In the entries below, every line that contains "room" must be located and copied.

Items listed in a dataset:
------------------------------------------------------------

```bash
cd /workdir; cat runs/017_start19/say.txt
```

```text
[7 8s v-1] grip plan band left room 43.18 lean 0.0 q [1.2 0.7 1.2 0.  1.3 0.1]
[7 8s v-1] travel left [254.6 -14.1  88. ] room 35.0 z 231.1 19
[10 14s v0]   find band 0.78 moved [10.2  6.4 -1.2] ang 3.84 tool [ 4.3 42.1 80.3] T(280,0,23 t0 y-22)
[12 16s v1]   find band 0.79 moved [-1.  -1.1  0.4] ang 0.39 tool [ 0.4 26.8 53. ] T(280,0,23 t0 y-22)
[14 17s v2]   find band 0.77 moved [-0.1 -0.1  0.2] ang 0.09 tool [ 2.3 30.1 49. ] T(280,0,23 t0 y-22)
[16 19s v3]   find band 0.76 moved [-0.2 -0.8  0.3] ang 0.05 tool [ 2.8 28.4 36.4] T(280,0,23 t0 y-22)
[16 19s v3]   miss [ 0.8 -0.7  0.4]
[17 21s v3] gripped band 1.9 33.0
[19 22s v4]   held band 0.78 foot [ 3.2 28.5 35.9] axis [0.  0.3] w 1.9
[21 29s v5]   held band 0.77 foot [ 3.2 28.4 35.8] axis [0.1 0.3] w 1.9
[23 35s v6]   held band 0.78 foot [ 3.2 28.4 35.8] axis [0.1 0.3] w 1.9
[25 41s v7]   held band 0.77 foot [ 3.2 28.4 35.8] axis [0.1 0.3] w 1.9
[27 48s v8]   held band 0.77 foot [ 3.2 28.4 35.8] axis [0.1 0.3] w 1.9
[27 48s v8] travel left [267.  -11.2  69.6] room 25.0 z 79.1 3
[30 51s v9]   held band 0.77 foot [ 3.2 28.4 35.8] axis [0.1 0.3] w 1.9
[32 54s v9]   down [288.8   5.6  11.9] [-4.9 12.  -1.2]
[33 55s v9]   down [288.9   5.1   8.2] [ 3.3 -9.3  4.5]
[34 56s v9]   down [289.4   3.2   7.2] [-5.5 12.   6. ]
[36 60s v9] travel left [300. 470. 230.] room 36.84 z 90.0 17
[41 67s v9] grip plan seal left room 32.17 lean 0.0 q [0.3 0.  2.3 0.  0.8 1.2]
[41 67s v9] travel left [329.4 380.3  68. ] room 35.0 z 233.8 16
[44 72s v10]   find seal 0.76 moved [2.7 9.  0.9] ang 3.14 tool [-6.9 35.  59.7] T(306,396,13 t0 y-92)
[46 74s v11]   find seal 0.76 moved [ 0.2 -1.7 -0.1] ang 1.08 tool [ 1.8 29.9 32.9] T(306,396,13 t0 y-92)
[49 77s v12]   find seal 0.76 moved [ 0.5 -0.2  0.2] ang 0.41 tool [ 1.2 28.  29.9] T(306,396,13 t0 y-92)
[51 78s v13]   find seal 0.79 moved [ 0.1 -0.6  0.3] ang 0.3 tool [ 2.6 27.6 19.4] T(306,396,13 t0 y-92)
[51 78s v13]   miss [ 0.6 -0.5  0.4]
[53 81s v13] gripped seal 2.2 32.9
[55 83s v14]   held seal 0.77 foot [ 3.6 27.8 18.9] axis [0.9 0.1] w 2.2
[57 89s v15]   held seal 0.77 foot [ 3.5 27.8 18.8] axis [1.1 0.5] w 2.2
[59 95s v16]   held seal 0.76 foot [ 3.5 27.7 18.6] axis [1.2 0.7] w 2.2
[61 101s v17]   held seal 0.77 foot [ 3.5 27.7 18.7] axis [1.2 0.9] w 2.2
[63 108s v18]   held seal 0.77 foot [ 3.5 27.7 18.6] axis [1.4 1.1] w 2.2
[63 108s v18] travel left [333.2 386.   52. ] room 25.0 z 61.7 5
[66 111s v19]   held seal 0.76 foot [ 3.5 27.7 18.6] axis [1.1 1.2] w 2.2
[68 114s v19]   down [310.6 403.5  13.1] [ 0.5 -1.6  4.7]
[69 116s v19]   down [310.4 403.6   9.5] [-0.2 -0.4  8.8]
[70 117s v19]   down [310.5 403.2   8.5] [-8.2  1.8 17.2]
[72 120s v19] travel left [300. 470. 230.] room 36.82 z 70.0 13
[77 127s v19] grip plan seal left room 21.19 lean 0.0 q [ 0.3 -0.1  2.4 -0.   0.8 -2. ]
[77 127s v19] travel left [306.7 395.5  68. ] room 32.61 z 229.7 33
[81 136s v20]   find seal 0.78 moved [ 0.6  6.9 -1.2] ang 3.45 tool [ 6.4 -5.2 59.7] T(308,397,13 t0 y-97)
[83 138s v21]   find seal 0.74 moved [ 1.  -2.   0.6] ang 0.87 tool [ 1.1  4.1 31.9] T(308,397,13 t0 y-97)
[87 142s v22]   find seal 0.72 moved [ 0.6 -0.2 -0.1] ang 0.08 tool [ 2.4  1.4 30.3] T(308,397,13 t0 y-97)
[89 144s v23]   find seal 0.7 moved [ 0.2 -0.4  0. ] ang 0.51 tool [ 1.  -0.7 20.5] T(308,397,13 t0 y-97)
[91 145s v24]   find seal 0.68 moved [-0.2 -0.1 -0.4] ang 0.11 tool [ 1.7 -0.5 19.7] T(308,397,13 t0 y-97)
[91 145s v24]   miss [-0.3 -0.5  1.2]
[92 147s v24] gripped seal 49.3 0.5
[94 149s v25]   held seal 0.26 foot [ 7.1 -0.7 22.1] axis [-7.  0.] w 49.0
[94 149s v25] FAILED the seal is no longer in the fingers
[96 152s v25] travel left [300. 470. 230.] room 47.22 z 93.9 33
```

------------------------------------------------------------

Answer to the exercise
[7 8s v-1] grip plan band left room 43.18 lean 0.0 q [1.2 0.7 1.2 0.  1.3 0.1]
[7 8s v-1] travel left [254.6 -14.1  88. ] room 35.0 z 231.1 19
[27 48s v8] travel left [267.  -11.2  69.6] room 25.0 z 79.1 3
[36 60s v9] travel left [300. 470. 230.] room 36.84 z 90.0 17
[41 67s v9] grip plan seal left room 32.17 lean 0.0 q [0.3 0.  2.3 0.  0.8 1.2]
[41 67s v9] travel left [329.4 380.3  68. ] room 35.0 z 233.8 16
[63 108s v18] travel left [333.2 386.   52. ] room 25.0 z 61.7 5
[72 120s v19] travel left [300. 470. 230.] room 36.82 z 70.0 13
[77 127s v19] grip plan seal left room 21.19 lean 0.0 q [ 0.3 -0.1  2.4 -0.   0.8 -2. ]
[77 127s v19] travel left [306.7 395.5  68. ] room 32.61 z 229.7 33
[96 152s v25] travel left [300. 470. 230.] room 47.22 z 93.9 33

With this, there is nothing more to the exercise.